When they were finally ready, we headed off to the go-kart starting line, stumbling and laughing like drunks, which of course, we were. We drank with conviction, and we were ready to cause shit. By the sixth lap, the track so carefully constructed to replicate a professional racing circuit were completely ignored, and we smashed the go-karts into each other with inebriated glee. Fuck the consequences. There were none. This is Africa!

By the second time around the owner of the track, looking at us with disbelief, anger, and sorrow, finally called us in. We paid a little extra, a little sorry about the mess, and left him with his damaged goods, like lame horses who need to be put down.

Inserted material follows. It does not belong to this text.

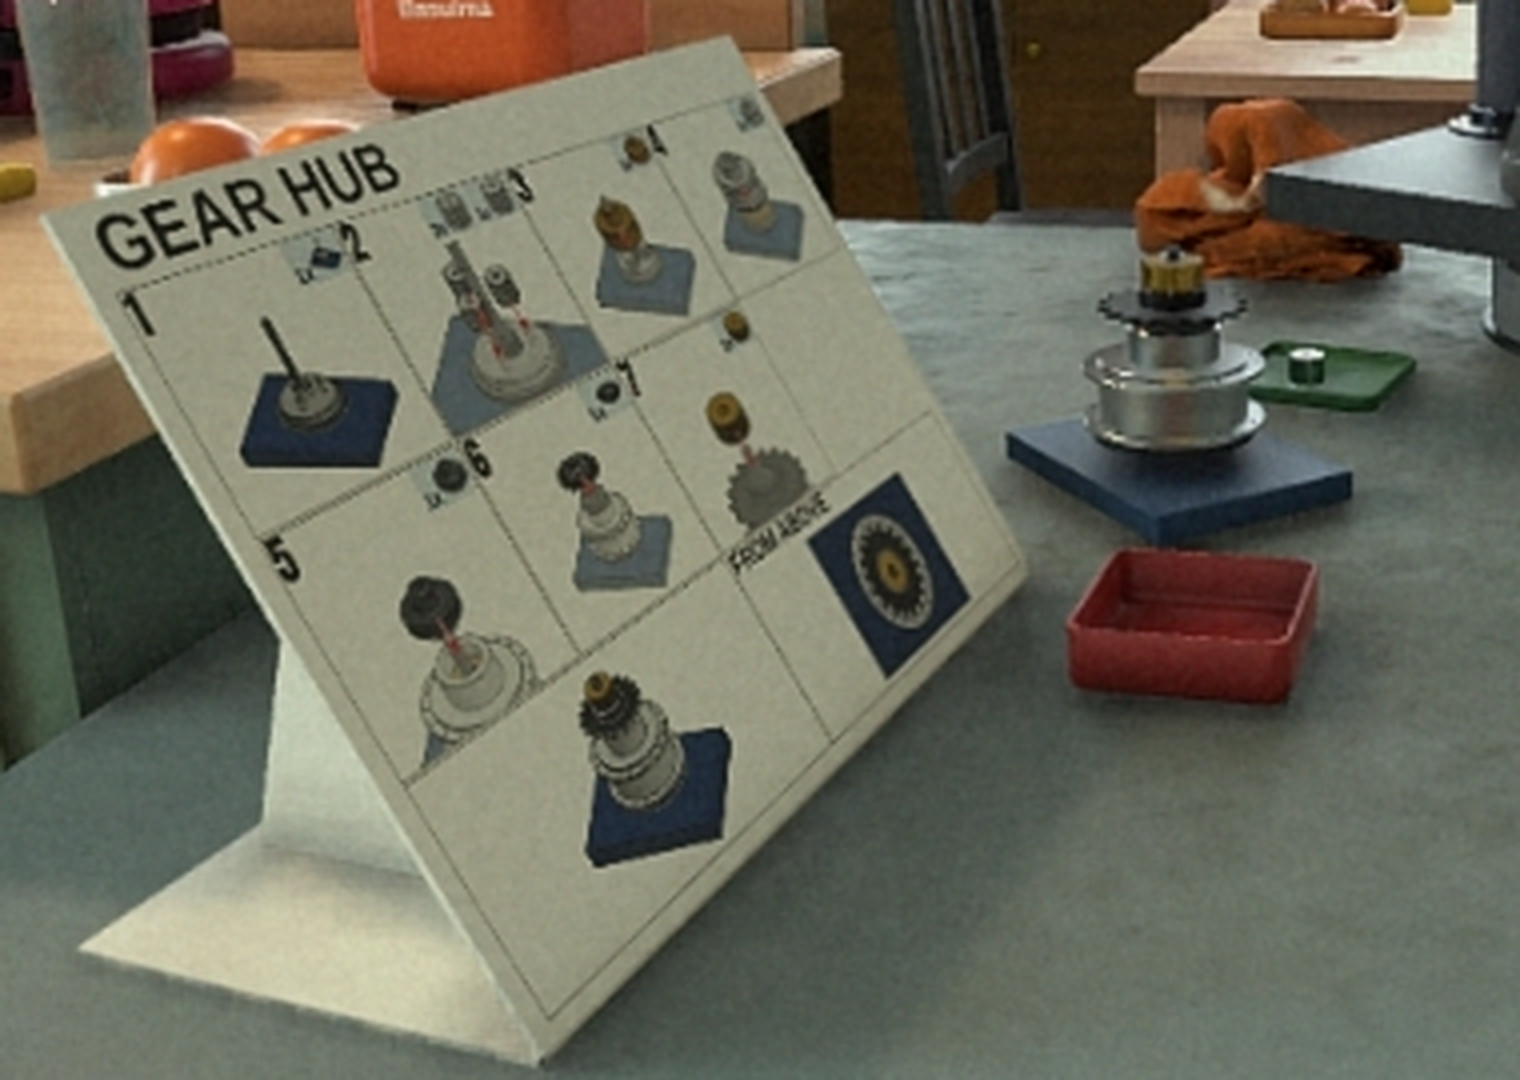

This insanity is par for the course, whether it be enjoying a beer on a golf course as stray bullets fly by the clubhouse, or whether it’s destroying some proud man’s go-karts, painstakingly put together only to be destroyed and disrespected by the very people he probably thought would appreciate it the most. It’s a sad and maddening concept. It makes me wonder whether our belief in what Africa is just overpowers any progress. I reflect on the ebb and flow of simple things like basic entertainment, and wonder how much apathy it takes from us to ruin good little things hidden in the world.

It also makes me wonder if I should open up a theme park in Kabul. Now THAT would be entertaining.